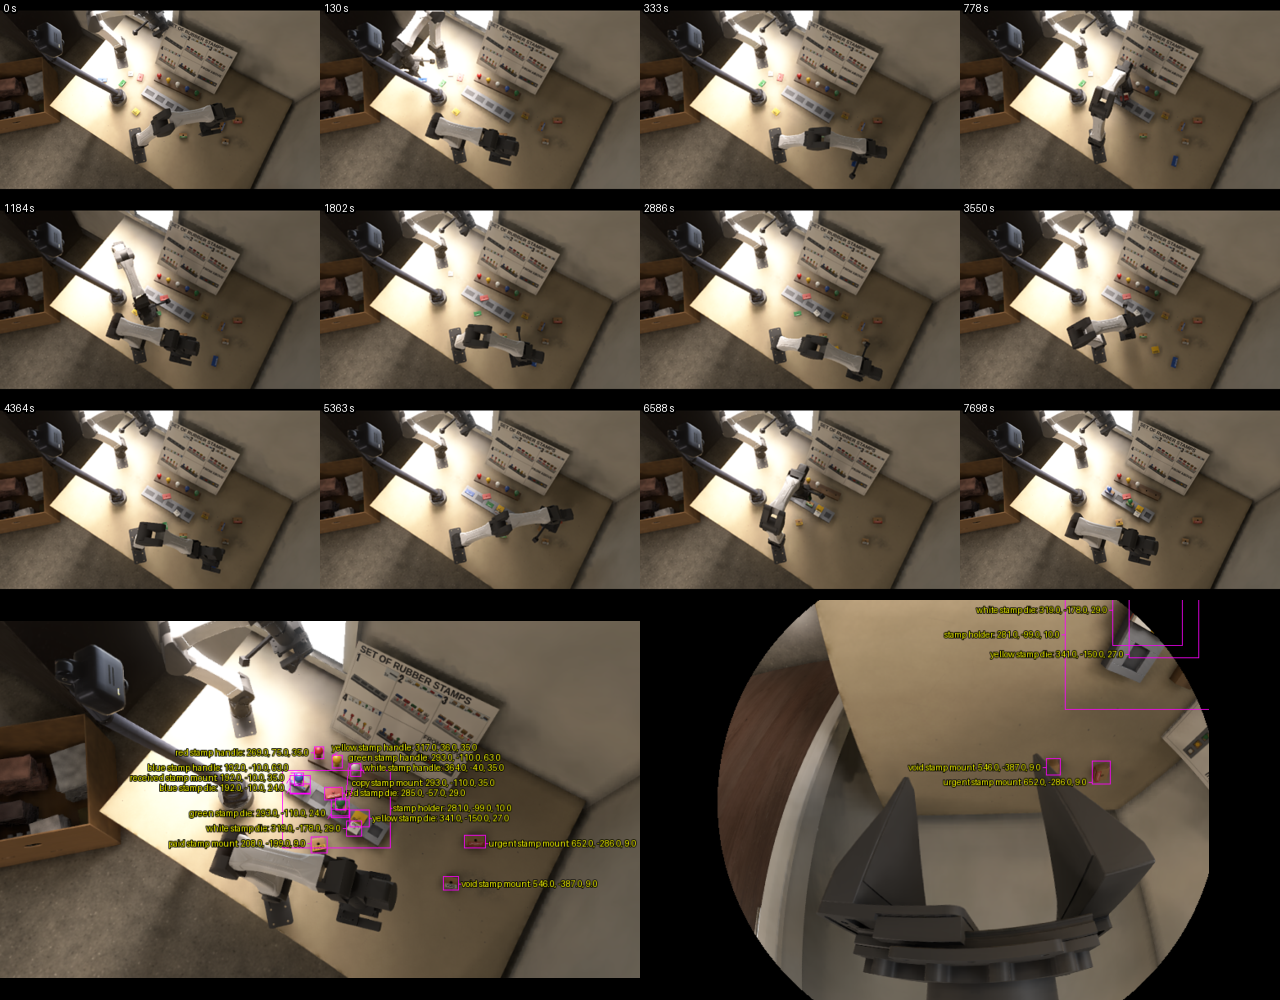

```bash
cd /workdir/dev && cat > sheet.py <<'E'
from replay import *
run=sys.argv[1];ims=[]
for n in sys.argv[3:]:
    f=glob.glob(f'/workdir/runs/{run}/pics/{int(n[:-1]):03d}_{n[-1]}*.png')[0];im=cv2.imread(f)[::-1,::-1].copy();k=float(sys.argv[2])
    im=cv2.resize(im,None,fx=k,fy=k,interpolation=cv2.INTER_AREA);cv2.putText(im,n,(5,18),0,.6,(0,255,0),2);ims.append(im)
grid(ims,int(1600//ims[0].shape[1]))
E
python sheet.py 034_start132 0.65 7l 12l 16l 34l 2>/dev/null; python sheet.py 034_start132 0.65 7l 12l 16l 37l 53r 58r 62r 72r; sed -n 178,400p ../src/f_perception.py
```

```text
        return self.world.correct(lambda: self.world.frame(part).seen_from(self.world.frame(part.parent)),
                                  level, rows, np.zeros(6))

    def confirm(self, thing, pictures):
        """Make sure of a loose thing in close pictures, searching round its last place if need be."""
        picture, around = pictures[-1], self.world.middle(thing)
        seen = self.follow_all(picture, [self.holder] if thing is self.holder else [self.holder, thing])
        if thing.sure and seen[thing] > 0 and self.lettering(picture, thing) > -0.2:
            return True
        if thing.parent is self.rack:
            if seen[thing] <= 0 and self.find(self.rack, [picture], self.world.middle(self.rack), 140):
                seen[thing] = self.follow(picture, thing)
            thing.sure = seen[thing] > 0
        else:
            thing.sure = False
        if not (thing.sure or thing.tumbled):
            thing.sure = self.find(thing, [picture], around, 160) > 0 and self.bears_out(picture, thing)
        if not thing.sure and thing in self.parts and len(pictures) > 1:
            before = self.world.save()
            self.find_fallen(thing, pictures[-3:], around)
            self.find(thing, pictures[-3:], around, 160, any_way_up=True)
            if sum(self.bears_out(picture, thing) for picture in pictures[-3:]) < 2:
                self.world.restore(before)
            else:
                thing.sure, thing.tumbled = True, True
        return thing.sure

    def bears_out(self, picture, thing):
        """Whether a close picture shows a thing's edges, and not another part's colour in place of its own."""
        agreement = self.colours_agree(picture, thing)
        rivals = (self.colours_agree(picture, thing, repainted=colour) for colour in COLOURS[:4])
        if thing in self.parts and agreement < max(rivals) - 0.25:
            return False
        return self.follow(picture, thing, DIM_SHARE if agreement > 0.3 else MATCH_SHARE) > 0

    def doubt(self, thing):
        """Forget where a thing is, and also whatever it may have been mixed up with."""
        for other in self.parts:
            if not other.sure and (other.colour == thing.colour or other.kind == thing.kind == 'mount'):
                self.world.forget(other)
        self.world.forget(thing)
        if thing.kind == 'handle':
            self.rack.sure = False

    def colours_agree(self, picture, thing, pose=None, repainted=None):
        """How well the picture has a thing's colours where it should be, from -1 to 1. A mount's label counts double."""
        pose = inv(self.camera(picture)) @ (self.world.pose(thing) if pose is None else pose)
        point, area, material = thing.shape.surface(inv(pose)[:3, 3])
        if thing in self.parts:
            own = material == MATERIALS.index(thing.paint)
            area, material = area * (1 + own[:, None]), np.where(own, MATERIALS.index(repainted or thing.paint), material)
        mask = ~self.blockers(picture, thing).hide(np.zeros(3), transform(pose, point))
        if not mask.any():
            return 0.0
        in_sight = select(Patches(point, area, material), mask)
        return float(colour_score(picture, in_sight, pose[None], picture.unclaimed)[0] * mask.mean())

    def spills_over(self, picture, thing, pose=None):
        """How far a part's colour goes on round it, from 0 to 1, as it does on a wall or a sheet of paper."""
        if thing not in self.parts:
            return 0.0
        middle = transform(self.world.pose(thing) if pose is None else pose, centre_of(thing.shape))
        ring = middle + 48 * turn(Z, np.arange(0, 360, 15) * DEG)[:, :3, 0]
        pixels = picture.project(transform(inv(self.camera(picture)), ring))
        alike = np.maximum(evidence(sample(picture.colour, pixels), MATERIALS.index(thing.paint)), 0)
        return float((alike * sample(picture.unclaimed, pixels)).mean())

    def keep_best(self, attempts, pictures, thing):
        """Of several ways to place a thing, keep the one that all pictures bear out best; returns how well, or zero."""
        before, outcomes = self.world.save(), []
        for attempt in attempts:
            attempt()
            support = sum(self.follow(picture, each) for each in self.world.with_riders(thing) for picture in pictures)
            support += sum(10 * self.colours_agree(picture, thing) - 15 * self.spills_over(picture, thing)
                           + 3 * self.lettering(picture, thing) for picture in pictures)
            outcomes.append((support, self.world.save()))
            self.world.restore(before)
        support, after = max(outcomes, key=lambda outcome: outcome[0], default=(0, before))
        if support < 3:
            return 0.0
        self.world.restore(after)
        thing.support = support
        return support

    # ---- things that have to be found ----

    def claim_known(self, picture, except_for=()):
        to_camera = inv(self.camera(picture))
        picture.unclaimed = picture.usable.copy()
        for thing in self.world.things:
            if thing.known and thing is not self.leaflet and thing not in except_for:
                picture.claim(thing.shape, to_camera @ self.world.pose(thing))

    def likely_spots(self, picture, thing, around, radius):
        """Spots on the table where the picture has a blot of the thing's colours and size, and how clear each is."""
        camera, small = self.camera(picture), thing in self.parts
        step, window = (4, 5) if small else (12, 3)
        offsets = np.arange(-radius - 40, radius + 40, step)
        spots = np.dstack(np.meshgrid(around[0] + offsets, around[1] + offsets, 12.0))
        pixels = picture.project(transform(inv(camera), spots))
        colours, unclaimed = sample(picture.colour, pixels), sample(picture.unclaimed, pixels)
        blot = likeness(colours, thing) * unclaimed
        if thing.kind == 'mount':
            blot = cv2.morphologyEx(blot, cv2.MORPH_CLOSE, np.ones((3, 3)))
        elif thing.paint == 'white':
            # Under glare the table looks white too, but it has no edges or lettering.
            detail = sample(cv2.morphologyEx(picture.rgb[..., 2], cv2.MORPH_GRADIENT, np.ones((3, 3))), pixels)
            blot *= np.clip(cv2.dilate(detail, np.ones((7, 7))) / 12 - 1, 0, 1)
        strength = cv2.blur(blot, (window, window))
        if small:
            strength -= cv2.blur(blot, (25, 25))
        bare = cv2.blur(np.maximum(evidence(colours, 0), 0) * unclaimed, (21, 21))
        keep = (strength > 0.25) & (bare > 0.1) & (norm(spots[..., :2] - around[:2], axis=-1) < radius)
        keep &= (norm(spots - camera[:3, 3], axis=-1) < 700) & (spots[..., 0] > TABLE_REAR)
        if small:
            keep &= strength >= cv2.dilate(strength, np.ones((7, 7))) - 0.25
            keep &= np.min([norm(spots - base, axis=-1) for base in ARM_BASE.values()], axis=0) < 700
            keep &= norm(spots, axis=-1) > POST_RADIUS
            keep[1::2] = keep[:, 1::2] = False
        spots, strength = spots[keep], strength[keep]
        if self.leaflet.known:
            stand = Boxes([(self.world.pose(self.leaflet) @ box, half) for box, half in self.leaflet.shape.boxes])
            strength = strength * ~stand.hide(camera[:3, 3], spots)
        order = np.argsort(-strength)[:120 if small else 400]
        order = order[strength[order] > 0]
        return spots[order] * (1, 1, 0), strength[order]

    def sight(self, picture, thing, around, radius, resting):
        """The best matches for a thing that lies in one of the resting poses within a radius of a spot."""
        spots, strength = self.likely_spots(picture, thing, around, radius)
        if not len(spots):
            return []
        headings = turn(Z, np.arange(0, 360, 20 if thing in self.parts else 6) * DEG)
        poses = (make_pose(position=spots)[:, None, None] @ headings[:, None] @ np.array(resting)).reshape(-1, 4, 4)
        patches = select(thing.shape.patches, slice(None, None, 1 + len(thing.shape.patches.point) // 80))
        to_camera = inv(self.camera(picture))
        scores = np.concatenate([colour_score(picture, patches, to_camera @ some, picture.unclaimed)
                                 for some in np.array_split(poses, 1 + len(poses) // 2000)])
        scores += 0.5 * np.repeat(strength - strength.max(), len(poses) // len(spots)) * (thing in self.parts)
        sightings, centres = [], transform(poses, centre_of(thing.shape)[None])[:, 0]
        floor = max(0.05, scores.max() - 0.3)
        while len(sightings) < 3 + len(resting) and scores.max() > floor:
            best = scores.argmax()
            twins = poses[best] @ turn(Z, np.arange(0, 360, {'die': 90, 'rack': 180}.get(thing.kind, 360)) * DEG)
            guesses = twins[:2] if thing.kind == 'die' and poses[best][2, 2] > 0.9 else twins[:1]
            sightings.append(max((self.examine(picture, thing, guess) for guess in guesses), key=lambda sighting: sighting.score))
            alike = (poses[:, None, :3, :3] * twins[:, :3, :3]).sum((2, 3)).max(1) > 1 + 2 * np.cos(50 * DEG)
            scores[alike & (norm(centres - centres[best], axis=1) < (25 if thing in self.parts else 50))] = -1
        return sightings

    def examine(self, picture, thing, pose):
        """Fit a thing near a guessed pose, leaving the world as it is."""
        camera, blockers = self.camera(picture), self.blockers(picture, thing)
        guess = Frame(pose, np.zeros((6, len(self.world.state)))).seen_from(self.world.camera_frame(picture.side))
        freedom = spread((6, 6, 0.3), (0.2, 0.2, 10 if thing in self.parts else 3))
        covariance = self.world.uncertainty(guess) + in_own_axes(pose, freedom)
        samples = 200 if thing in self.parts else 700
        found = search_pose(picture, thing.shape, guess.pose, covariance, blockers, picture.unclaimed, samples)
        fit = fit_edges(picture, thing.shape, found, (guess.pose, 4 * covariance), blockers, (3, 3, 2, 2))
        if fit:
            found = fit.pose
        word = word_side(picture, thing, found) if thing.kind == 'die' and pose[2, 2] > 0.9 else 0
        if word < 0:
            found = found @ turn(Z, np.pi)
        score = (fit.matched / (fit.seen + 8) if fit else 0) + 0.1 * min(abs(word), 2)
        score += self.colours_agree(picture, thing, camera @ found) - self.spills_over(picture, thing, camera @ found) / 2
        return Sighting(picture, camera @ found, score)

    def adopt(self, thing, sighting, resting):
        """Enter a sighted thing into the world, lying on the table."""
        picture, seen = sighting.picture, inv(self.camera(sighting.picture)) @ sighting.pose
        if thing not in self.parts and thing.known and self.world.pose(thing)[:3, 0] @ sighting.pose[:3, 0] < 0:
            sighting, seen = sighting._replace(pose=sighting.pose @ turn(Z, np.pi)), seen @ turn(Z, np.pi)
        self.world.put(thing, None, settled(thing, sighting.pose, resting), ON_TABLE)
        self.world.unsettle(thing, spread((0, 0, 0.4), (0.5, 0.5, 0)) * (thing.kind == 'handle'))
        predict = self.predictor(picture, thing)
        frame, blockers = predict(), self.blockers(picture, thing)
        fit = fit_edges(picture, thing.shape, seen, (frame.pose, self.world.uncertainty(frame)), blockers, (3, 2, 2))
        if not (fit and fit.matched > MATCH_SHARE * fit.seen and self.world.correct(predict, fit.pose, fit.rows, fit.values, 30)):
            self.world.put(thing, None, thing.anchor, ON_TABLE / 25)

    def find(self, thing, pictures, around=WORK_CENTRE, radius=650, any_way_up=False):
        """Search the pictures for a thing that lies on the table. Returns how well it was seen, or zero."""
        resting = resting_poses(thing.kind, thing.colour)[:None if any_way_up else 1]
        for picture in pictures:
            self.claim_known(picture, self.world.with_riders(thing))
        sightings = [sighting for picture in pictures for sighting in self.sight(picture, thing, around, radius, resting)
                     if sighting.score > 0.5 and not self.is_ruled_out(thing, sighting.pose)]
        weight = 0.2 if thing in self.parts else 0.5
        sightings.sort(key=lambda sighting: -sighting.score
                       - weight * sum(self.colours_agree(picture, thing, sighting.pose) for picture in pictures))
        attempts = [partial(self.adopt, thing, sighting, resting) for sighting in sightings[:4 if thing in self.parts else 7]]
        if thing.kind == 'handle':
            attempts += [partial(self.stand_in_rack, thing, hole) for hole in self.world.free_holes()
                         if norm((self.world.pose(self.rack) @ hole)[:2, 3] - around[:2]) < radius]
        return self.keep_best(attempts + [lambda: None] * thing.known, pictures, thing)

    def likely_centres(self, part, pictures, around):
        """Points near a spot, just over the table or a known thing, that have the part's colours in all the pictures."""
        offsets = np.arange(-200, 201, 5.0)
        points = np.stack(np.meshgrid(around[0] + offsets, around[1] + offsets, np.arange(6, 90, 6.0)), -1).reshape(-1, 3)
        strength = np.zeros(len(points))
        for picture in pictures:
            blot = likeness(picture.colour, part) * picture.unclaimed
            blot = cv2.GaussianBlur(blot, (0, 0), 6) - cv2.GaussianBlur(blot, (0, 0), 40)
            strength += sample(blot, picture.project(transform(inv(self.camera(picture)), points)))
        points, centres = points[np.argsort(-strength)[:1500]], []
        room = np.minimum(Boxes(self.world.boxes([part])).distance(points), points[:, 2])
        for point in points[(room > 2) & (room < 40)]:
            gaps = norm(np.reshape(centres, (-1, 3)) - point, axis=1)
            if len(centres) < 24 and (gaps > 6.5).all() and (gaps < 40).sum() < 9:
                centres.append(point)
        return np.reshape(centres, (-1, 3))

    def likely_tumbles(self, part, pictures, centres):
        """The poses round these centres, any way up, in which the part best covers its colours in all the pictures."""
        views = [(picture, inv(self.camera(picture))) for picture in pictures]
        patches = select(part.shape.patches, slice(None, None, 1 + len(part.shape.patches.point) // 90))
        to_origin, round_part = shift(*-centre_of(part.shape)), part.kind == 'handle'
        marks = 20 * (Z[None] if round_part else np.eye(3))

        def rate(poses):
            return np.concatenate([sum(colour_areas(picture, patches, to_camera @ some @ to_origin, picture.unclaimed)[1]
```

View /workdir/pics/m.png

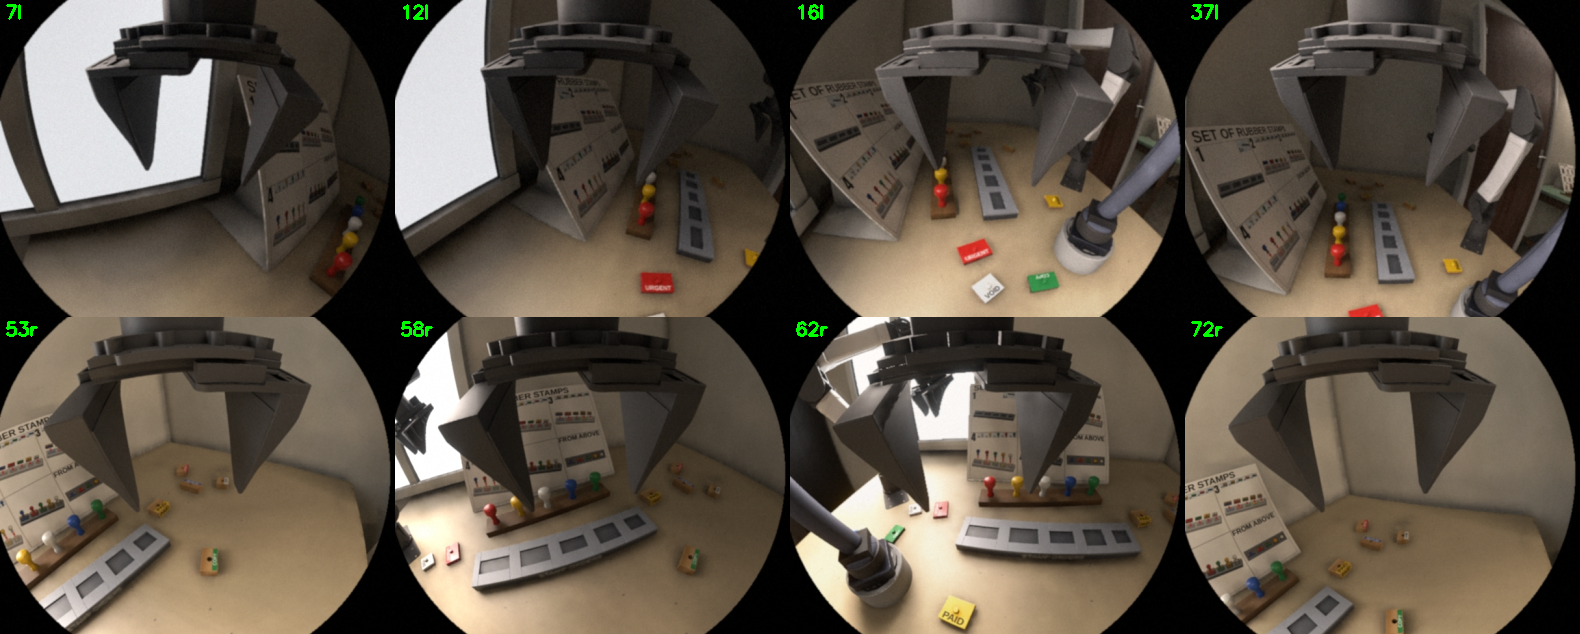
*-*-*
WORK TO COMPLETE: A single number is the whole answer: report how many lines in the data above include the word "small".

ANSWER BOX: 5